Tonight it hit me. I flipped through the television stations while preparing dinner expecting to find my usual line-up of British comedies that occupy my meal. Instead, every station had footage from Srebrenica and Potocari. Coffins covered in green canvas, skulls unearthed from mass graves, survivors testifying at The Hague, refugee women pouring out of UN trucks. And then the footage I had heard about – six men, hands bound, curled up one on top of the other in the back of a truck. One of the men sits up and makes his way to the edge of the truck and jumps down. The others follow. One by one they kneel down in a ditch on the side of the road, faces to the ground. The camera focuses on two of men being shot in the head.
As I watched this footage I felt my body sink a little further in my chair. I used the sleeve of my sweater to wipe my tears and curled my knees up to my chest. I had just spent the day at the memorial service in Potocari, watching as coffin upon coffin was handed through a human chain of men and boys, but it was the faces of those men on the television screen that finally allowed me to share in the tragedy that occurred here twelve years ago.
A cold drizzle provided the appropriate backdrop to the events of the day. The road from Tuzla to the memorial site at Potocari was dotted with police and ambulances. Buses slowly climbed the winding roads and convoys with tinted windows and diplomatic plates darted in and out of the slow-moving traffic. Our car crept through the crowd of people as we approached the memorial site – teenage boys with Bosnian flags draped over their shoulders, headscarves in a variety of pastels, men in suits with earpieces, an elderly man washing his feet at a roadside fountain.
The gates of the memorial site were lined with on-lookers. Shovels rested on piles of dirt. Women, shoulders heaving and hands covering their faces, sobbed uncontrollably around graves. Leaders from the Muslim community gathered in the central pavilion with the 465 coffins ready for burial laid before them. Men flanked the grounds on either side of the pavilion, bowing together in prayer.
The prayer ended with a speech by the imam – a portion of which was translated into English. “Never let Srebrenica happen again – here or anywhere in the world.” As this country continues to struggle to find the answers to what happened here and rebuild its communities, this is a powerful message. However, as these words hung in the damp air I could only think of their emptiness on the international stage. Ethnic and religious divides in Iraq, Sudan, Democratic Republic of Congo and other conflict zones around the world clearly demonstrate that the international community has not heeded this message.
As the prayer ended the crowd broke to allow for various dignitaries to exit and the burials to begin. The name and year of birth was read for each person – a range of boys as young as 16 to men in their 70s. The coffins were moved quickly through the wall of men, many of whom reached up to touch coffins as they passed.

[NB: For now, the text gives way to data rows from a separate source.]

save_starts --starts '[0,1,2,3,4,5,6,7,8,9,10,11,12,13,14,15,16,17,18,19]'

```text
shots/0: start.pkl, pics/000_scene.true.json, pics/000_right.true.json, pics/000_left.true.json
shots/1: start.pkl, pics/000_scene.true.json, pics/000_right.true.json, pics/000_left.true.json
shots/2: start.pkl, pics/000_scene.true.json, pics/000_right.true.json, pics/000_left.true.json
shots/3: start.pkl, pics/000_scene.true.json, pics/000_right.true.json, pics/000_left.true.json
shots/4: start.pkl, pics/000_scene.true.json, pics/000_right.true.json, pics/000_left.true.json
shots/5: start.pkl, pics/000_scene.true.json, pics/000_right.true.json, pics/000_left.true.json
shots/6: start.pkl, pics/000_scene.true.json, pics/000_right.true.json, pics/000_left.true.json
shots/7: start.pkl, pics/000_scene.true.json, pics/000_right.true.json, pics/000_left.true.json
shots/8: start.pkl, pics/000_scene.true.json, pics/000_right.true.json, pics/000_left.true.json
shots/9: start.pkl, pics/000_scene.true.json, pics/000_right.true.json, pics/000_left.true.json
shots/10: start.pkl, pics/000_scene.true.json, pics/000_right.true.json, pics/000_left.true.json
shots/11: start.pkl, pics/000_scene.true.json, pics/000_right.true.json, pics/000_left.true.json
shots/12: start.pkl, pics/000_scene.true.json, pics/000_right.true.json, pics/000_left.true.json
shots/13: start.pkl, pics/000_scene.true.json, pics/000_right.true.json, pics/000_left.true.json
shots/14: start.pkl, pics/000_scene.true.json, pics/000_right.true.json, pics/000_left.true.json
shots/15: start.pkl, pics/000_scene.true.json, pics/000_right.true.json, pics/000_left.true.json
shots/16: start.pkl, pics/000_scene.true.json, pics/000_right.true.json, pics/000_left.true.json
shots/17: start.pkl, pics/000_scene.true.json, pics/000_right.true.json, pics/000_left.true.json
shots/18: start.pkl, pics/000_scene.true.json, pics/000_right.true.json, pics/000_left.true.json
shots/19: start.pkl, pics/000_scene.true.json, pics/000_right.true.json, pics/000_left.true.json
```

Three hours later our car was again navigating through the crowd of people. Roadside vendors had set up stands to feed those pouring out of the ceremony. Wheelbarrows filled with soda bottles, folding tables topped with fresh goat meat, and wood crates of tomatoes and cucumbers lined the street. A woman, held at the elbow on either side, stood out among the crowd. She was shaking and could barely walk. As we drove by I turned to see her face; her cheeks were soaked with tears, her lower lip quivered, she bent over and let out a loud cry. I watched her disappear among the swarms of people as we drove out of town – feeling uncomfortable as an onlooker to such personal pain.
Posted By Alison Morse
Posted Jul 11th, 2007
6 Comments
Indira
July 11, 2007
yes, we have to remeber.
An unrealted question: I’m going next week to St. Louis, and would like to see the quilt. How long is the quilt going to be on display there… or is it touring
Peace
indira@balkansnet.org
Natalie
July 17, 2007
From what you write, what strikes me the hardest is how empty the phrase “Never Again” is. As you point out over and over again the phrase “never again” is uttered, and over and over those who could intervene to prevent genocide step aside because of realist political concerns.
Joe
August 16, 2007
Such a powerful piece of writing, Alison. You are a very gifted writer. Hopefully your insights to this tragedy will resonate with the international community and affect change to the suffering of this region.